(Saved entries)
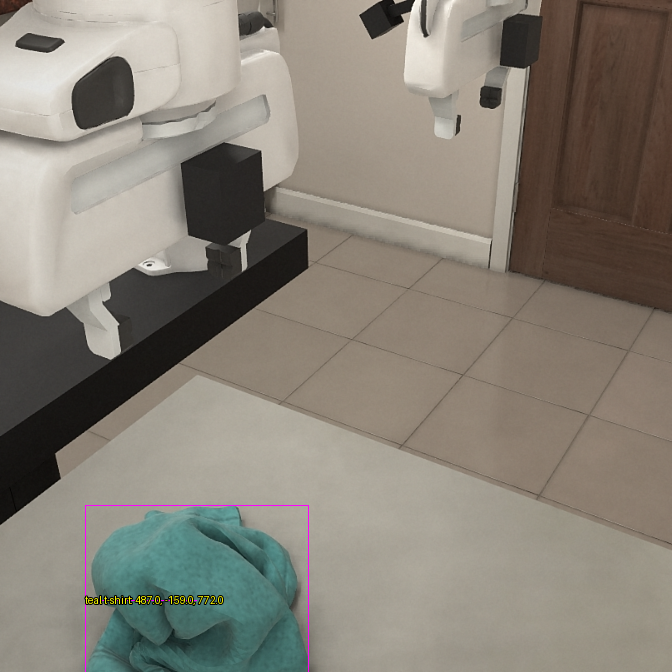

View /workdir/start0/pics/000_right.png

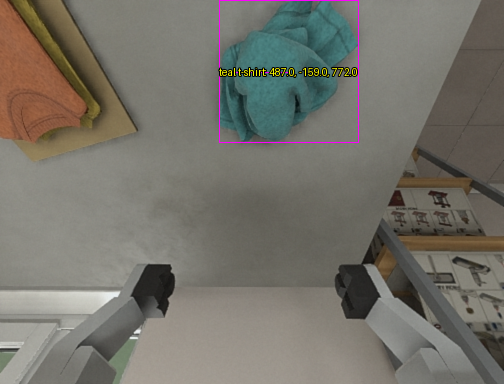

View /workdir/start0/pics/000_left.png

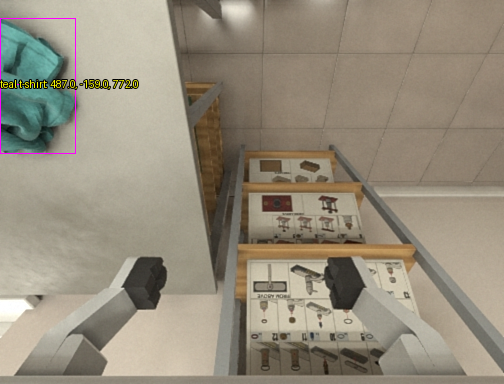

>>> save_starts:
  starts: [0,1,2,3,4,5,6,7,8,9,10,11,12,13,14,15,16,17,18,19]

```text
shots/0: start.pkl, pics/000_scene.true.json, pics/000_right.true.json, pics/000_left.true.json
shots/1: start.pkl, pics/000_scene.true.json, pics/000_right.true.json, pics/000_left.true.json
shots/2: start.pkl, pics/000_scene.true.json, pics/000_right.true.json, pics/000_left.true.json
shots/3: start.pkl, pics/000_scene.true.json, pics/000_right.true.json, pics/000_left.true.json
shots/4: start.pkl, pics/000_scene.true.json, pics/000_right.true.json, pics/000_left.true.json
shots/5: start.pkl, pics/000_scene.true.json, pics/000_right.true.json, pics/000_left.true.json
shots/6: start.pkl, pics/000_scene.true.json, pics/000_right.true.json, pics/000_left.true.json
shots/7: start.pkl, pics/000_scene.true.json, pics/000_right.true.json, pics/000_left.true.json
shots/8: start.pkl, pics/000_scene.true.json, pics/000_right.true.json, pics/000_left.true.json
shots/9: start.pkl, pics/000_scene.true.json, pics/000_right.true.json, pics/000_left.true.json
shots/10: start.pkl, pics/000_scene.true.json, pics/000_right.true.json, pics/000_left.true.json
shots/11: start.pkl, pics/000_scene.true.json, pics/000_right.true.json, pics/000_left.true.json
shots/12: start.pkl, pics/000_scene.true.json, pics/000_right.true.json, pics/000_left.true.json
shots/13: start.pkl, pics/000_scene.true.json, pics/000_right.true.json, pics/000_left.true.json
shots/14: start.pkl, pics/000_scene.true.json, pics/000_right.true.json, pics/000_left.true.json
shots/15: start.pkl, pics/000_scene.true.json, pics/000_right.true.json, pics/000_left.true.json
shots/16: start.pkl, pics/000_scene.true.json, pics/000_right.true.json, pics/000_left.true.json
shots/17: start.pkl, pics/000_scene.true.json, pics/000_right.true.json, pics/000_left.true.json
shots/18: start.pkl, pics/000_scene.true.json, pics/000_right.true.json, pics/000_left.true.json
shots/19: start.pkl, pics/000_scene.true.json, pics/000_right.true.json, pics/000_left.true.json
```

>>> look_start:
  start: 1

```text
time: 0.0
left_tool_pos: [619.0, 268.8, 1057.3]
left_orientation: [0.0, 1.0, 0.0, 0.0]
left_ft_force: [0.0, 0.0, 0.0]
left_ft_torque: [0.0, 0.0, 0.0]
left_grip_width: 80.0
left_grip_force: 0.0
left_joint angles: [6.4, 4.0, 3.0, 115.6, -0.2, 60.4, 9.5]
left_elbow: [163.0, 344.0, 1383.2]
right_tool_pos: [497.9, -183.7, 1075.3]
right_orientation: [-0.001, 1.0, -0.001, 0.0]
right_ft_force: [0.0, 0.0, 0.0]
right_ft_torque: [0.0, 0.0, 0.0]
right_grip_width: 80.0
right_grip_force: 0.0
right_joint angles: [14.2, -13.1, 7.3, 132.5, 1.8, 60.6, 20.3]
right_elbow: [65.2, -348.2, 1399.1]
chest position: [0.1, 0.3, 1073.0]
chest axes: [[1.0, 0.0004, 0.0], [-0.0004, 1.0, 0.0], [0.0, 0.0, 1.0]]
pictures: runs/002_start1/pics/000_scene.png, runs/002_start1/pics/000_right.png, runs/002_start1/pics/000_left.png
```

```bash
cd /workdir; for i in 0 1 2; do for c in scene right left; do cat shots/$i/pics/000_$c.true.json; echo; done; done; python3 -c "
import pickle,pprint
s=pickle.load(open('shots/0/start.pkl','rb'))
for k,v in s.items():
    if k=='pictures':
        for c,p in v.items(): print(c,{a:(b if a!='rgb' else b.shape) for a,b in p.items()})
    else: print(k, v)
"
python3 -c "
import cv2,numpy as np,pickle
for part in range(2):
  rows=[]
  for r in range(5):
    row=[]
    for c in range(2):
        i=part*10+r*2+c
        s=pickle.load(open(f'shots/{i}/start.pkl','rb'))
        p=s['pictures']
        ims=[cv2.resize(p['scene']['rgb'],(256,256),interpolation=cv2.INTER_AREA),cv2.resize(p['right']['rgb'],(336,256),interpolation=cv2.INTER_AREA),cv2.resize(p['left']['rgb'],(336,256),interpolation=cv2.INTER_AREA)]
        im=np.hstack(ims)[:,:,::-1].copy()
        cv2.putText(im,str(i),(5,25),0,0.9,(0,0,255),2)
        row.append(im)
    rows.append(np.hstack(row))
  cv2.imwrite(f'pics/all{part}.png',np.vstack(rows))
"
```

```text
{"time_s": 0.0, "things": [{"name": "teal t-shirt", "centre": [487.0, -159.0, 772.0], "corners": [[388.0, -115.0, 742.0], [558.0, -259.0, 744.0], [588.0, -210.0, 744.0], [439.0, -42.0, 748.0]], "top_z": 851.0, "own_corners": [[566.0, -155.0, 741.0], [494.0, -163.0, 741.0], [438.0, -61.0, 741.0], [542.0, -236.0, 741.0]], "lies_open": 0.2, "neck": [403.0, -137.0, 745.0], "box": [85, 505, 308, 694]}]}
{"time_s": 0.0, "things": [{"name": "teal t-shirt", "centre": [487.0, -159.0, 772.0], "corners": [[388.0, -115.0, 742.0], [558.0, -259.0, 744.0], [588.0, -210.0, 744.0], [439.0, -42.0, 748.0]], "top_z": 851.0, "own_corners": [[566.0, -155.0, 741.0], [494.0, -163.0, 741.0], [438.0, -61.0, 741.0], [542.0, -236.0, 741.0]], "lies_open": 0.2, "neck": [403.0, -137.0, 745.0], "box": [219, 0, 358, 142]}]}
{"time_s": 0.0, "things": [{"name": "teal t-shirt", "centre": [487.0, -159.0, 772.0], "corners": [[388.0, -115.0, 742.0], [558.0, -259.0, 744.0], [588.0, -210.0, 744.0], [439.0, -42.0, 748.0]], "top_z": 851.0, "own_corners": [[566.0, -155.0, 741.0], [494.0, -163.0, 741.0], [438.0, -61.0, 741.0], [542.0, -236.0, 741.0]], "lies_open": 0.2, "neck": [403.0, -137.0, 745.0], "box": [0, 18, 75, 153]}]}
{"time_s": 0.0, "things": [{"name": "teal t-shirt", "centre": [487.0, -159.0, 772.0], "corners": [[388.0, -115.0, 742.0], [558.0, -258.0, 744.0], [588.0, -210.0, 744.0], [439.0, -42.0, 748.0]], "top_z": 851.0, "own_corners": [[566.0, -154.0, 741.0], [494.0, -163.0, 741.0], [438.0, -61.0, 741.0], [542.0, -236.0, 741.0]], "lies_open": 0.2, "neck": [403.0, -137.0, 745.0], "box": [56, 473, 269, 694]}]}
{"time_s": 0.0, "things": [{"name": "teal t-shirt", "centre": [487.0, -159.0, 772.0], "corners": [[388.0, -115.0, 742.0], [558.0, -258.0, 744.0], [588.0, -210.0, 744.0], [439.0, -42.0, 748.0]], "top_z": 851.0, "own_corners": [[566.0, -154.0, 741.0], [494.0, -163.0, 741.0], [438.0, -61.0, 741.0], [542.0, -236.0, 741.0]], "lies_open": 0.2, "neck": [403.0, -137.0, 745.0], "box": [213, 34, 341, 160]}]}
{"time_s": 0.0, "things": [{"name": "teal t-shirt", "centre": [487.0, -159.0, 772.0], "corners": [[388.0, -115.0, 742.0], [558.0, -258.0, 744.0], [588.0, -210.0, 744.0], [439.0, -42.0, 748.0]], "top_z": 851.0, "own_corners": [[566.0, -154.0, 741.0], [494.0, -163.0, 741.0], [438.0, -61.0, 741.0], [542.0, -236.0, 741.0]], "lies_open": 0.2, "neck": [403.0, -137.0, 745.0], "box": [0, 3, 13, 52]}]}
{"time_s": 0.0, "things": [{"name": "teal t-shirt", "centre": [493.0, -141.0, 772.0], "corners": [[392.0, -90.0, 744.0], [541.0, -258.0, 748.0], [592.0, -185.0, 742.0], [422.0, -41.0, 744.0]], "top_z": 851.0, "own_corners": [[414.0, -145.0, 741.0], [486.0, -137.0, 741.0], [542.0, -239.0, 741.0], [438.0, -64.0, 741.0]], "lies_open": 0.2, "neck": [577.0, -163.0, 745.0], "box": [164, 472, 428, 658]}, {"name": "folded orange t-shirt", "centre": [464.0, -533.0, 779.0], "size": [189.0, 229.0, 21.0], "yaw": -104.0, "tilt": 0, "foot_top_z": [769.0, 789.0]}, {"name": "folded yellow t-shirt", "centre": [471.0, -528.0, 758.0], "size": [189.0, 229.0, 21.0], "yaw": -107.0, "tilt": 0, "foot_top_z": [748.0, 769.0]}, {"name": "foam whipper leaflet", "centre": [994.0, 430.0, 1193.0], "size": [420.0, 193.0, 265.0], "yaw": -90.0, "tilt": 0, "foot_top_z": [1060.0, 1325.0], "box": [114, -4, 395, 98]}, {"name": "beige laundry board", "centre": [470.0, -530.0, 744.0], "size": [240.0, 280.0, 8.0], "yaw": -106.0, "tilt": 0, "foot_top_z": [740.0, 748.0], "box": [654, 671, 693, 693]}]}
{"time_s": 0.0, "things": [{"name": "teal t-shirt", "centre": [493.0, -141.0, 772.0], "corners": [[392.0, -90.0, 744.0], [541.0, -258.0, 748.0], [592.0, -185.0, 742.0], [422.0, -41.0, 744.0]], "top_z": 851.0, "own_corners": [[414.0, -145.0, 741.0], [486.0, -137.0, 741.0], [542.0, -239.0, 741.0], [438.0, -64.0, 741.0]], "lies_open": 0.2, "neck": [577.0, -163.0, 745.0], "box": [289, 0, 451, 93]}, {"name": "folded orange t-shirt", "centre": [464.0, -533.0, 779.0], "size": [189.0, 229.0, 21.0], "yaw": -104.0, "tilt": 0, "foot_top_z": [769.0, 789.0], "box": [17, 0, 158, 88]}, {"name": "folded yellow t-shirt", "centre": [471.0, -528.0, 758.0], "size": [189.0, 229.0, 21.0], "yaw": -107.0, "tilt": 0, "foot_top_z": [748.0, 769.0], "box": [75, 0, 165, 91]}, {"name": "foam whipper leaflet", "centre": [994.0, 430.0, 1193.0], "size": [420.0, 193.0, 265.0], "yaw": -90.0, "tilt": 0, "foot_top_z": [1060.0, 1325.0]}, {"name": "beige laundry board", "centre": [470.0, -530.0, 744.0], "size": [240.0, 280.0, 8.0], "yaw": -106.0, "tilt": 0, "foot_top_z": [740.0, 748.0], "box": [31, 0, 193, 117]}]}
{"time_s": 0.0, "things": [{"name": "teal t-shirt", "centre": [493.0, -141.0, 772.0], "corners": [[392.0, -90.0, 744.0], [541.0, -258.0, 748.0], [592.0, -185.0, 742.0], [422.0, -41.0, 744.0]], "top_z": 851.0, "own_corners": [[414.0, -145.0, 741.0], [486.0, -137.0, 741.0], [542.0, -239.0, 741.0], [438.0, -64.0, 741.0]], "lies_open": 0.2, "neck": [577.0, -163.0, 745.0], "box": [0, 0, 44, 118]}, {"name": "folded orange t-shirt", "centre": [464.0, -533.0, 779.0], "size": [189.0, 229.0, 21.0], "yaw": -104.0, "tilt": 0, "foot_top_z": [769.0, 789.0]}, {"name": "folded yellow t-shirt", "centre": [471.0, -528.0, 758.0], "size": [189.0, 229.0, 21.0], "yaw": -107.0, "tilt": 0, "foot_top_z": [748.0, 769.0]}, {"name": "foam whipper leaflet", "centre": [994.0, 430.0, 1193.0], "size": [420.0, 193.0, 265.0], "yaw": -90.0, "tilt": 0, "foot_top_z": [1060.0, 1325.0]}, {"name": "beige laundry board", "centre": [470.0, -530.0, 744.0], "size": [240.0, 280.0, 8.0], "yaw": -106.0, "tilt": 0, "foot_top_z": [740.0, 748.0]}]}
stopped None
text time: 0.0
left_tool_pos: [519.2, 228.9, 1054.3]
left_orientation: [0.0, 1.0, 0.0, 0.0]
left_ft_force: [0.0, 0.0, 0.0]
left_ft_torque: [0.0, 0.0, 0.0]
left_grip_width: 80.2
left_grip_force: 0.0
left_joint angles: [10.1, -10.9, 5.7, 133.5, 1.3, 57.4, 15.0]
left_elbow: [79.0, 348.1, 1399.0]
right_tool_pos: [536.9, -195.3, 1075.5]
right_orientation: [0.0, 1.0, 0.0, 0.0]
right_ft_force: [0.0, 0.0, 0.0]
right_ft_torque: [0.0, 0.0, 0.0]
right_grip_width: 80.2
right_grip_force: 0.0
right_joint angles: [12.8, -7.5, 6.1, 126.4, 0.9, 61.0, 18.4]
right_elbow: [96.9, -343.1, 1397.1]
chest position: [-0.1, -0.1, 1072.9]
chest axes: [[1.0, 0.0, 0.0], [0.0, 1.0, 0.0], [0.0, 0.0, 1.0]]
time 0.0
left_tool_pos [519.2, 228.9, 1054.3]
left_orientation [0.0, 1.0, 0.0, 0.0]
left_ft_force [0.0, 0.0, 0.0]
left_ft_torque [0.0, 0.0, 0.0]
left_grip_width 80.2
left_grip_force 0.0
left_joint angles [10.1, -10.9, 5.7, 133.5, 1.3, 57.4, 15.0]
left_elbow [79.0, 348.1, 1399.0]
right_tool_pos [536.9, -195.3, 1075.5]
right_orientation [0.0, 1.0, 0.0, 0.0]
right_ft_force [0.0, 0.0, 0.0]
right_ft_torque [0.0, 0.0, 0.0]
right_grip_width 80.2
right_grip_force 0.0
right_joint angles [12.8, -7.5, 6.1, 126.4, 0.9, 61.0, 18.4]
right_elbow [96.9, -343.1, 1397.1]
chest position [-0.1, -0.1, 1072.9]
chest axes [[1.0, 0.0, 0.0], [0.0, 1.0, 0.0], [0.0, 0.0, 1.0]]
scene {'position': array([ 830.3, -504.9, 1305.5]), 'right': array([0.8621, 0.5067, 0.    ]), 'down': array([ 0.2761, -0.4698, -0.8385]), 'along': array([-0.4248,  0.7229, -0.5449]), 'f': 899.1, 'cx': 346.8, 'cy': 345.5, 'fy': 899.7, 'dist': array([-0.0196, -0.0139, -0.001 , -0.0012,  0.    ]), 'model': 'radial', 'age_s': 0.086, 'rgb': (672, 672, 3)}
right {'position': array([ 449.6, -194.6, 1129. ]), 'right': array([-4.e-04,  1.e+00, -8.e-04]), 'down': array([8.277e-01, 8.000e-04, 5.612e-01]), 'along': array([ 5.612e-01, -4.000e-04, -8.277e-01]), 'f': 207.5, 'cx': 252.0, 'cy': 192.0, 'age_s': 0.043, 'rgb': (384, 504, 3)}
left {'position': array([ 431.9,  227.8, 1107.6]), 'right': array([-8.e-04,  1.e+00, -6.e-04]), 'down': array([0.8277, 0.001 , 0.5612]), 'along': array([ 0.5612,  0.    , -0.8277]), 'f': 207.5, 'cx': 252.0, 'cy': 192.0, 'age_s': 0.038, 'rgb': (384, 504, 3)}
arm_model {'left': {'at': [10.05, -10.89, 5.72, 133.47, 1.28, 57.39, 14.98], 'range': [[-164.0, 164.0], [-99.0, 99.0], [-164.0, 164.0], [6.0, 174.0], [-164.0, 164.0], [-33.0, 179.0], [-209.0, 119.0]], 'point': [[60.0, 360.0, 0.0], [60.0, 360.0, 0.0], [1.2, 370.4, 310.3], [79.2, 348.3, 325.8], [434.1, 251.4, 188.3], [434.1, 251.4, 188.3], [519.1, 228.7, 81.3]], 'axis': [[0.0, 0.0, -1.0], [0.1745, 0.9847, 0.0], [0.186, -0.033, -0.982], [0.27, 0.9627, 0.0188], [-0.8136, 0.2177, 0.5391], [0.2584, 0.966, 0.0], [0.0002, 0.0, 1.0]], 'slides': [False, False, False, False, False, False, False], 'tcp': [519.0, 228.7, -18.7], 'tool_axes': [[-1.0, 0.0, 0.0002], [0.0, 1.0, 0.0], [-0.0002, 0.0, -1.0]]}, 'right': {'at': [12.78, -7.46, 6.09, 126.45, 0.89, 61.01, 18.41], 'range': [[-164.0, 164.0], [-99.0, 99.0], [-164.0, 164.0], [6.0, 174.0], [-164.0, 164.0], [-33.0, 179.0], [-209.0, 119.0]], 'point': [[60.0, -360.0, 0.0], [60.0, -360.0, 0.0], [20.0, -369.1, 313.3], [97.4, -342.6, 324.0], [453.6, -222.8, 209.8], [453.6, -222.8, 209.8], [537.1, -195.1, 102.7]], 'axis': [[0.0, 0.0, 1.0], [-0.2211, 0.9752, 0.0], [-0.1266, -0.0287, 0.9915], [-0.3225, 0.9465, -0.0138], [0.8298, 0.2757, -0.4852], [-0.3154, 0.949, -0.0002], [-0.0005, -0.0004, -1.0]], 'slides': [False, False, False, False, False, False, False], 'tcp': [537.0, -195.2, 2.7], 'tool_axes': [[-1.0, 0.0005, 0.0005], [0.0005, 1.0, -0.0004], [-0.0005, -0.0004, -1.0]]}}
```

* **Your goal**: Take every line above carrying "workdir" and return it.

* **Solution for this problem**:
View /workdir/start0/pics/000_right.png
View /workdir/start0/pics/000_left.png
cd /workdir; for i in 0 1 2; do for c in scene right left; do cat shots/$i/pics/000_$c.true.json; echo; done; done; python3 -c "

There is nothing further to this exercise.